Dacryolithiasis: A Review.

Autor: Mishra K; Icahn School of Medicine at Mount Sinai, New York, New York, U.S.A.; †ProAdnexa Oculoplasty Solutions, Faridabad, Haryana, India; ‡Ophthalmic Plastic, Orbital, and Reconstructive Surgery, New York Eye & Ear Infirmary of Mount Sinai, New York, New York, U.S.A.; §Department of Ophthalmology, Mount Sinai West Hospital & Mount Sinai St. Luke' s Hospital, New York, New York, U.S.A.; ‖Institute of Dacryology, L V Prasad Eye Institute, Hyderabad, India; ¶Ophthalmic Plastic Surgery & Ocular Oncology Services, Advanced Eye Hospital & Institute, Navi Mumbai, Maharashtra, India; and #Department of Ophthalmology, Lokmanya Tilak Municipal Medical College & General Hospital, Sion, Mumbai, India., Hu KY, Kamal S, Andron A, Della Rocca RC, Ali MJ, Nair AG
Jazyk: angličtina
Zdroj: Ophthalmic plastic and reconstructive surgery [Ophthalmic Plast Reconstr Surg] 2017 Mar/Apr; Vol. 33 (2), pp. 83-89.
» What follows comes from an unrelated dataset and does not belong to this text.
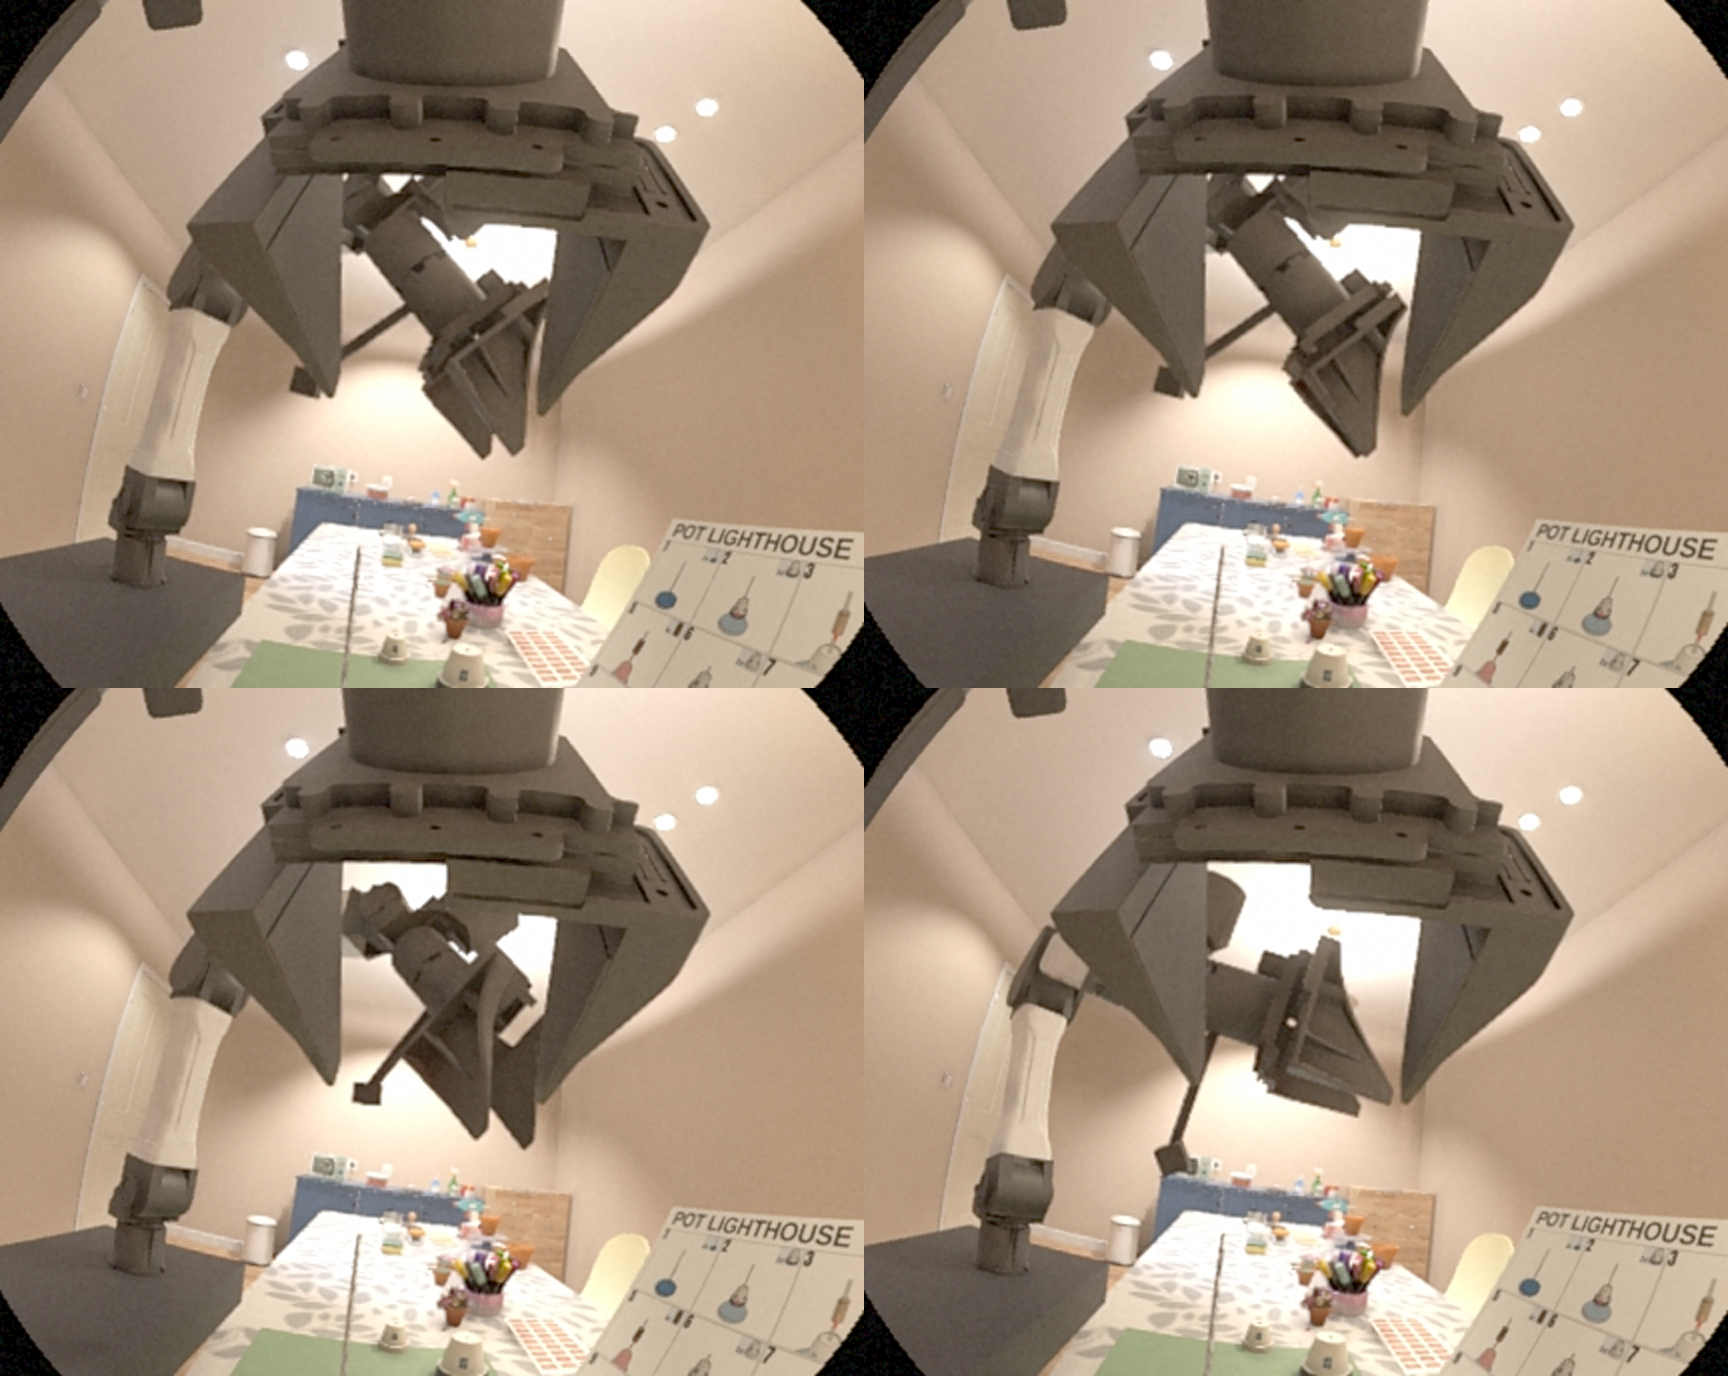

DOI: 10.1097/IOP.0000000000000769
Abstrakt: Purpose: To review and summarize the clinical features, presentations, diagnostic modalities and management of dacryolithiasis.
Methods: A comprehensive PubMed search of all English articles on dacryolithiasis was reviewed. Although this review primarily relied on articles written in English, non-English-language articles that had abstracts translated into English were also reviewed. Data reviewed included epidemiology, pathogenesis, appearance and composition, clinical features, presentations, diagnostic modalities, management of dacryolithiasis and the implications of incidental dacryoliths found during lacrimal surgery.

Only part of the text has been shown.